Il a également participé aux vastes manifestations contre la corruption en Irak fin 2019, un mouvement de contestation inédit reprimé dans le sang par les autorités, faisant plus de 600 morts.
– Casse-tête diplomatique –
Salwan Momika avait initialement prévu son action à Stokholm en février, mais la police avait interdit la manifestation, invoquant des risques de troubles à l’ordre public.
Les organisateurs avaient fait appel de cette interdiction et un tribunal administratif, début avril, puis une cour d’appel administrative, mi-juin, leur avaient donné raison.
Interrogé par le quotidien suédois Aftonbladet en avril, Salwan Momika avait assuré qu’il n’entendait pas “nuire à ce pays qui (l)’a accueilli et qui a préservé (sa) dignité”, ajoutant qu’il souhaitait voir le Coran interdit en Suède.
Son action polémique est malgré tout source d’un casse-tête diplomatique pour le gouvernement suédois.
Son geste du 28 juin avait entraîné des condamnations dans le monde entier, y compris en Turquie, dont le feu vert est nécessaire pour que la Suède adhère à l’Alliance atlantique.
L’Organisation de coopération Islamique (OCI), basée en Arabie saoudite, a appelé à des mesures collectives pour éviter que des exemplaires du Coran soient à nouveau brûlés.
A Bagdad, des partisans du leader religieux chiite Moqtada Sadr ont brièvement pénétré dans l’ambassade de Suède en signe de protestation.
– Détermination intacte –
Le gouvernement suédois a condamné un “acte islamophobe” et la police a ouvert une enquête pour “agitation contre un groupe ethnique”, au motif que l’autodafé s’est déroulé devant une mosquée.
La levée de boucliers et les “milliers de menaces de mort” qu’il dit avoir reçues ont toutefois laissée intacte la détermination de Salwan Momika.
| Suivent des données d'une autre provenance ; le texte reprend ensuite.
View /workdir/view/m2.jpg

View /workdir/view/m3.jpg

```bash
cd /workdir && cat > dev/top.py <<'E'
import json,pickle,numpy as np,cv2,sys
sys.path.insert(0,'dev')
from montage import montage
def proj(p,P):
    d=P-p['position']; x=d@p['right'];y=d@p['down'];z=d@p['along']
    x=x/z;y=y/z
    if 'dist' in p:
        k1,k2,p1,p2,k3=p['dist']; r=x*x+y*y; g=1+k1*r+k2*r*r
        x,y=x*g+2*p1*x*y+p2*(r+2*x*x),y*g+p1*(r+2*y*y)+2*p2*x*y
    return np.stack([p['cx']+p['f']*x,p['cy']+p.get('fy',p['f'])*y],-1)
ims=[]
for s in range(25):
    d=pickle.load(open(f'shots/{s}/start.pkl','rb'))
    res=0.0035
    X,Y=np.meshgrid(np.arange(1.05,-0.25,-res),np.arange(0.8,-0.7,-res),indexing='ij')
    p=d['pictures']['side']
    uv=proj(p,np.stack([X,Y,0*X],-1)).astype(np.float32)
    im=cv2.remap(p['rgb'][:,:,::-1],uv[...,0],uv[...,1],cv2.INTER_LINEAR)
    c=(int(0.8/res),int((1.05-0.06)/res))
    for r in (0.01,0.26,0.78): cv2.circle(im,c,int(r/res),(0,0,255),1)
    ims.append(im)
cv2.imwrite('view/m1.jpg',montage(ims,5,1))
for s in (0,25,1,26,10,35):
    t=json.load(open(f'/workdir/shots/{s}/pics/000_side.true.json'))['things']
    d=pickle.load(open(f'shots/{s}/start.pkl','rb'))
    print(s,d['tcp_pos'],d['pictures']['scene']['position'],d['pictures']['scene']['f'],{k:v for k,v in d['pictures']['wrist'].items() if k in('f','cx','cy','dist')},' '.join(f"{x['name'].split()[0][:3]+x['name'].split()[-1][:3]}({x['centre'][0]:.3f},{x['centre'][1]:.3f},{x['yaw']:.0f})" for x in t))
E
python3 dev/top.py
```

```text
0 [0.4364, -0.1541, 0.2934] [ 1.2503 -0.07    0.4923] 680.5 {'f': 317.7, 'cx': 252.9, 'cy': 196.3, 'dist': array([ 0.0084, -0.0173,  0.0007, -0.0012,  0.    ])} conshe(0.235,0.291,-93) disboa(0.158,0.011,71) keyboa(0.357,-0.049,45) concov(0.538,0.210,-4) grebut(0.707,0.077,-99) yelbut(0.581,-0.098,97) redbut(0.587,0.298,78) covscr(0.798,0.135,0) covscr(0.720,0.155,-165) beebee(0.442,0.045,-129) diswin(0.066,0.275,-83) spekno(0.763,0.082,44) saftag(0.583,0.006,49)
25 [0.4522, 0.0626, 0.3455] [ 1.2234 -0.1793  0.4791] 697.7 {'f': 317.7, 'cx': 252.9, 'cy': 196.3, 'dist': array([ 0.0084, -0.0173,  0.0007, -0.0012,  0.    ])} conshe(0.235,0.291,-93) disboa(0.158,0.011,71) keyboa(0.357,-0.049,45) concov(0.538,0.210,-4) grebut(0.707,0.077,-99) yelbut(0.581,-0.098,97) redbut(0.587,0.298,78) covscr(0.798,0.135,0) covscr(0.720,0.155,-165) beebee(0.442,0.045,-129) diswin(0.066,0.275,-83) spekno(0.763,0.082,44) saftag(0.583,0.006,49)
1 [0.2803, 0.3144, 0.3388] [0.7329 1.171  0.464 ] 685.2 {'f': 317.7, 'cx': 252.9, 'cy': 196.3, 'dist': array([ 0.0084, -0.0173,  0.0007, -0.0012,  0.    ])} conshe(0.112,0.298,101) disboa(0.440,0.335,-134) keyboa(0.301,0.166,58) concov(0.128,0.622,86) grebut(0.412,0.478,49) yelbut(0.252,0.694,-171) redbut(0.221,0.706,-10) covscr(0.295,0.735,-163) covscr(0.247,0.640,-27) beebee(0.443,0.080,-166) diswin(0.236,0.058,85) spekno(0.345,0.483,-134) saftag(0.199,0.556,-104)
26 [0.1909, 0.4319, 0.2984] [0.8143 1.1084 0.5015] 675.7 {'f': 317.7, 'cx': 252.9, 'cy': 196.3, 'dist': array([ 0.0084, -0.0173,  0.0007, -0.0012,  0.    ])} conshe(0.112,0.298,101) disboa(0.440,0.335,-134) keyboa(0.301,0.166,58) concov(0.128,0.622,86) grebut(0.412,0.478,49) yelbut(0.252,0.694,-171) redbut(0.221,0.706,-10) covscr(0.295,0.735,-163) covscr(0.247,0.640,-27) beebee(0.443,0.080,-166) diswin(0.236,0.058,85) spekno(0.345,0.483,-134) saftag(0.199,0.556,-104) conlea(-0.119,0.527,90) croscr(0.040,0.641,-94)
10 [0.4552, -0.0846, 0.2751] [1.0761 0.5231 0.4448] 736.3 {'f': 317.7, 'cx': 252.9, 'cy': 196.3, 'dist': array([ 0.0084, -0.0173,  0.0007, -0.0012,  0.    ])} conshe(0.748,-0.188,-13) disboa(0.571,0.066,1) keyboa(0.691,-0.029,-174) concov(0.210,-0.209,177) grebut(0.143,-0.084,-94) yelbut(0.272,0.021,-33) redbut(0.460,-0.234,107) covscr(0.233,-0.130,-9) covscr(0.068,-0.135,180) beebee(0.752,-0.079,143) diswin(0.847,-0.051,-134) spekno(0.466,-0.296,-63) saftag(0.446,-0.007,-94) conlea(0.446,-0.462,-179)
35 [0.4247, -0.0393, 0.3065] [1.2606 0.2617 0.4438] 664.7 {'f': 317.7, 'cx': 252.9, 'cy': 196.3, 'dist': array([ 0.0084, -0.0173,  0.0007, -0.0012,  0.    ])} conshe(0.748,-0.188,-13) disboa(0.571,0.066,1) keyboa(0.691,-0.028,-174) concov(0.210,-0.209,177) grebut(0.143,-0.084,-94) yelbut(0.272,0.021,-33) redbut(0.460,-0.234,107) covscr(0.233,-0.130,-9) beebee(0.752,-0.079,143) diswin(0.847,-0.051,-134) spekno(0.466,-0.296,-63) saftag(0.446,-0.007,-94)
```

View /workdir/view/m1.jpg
“Dans les dix jours, je brûlerai le drapeau irakien et le Coran devant l’ambassade d’Irak à Stockholm”, avait-il déclaré au quotidien suédois Expressen, niant que ses actions constituent des “crimes de haine”.
La décision de la Suède de laisser sa seconde manifestation se tenir a poussé l’Irak a expulser en représailles l’ambassadrice suédoise à Bagdad et à suspendre la licence du géant suédois de l’équipement télécom Ericsson dans le pays.
Et l’ambassade de Suède à Bagdad a cette fois été incendiée, lors d’une nouvelle manifestation des partisans de Moqtada Sadr.
Sur les réseaux sociaux, Salwan Momika, originaire de la province de Ninive (nord), commente l’actualité irakienne, ne mâchant pas ses mots pour dire sa déception de la politique et dénoncer le mouvement de Moqtada Sadr.
Après son action de jeudi, il a publié un message sur Facebook promettant de “continuer à affronter l’idéologie islamique et ses marchands jusqu’à ce qu’elle soit interdite”.
Début juillet, il avait confessé avoir des ambitions politiques en Suède, déclarant qu’il espérait être un jour candidat au Parlement pour le parti anti-immigration des Démocrates de Suède (SD).
Ce parti, qui soutient l’actuel gouvernement de coalition du Premier ministre Ulf Kristersson, avait alors répondu que les actions de Salwan Momika ne le représentaient pas.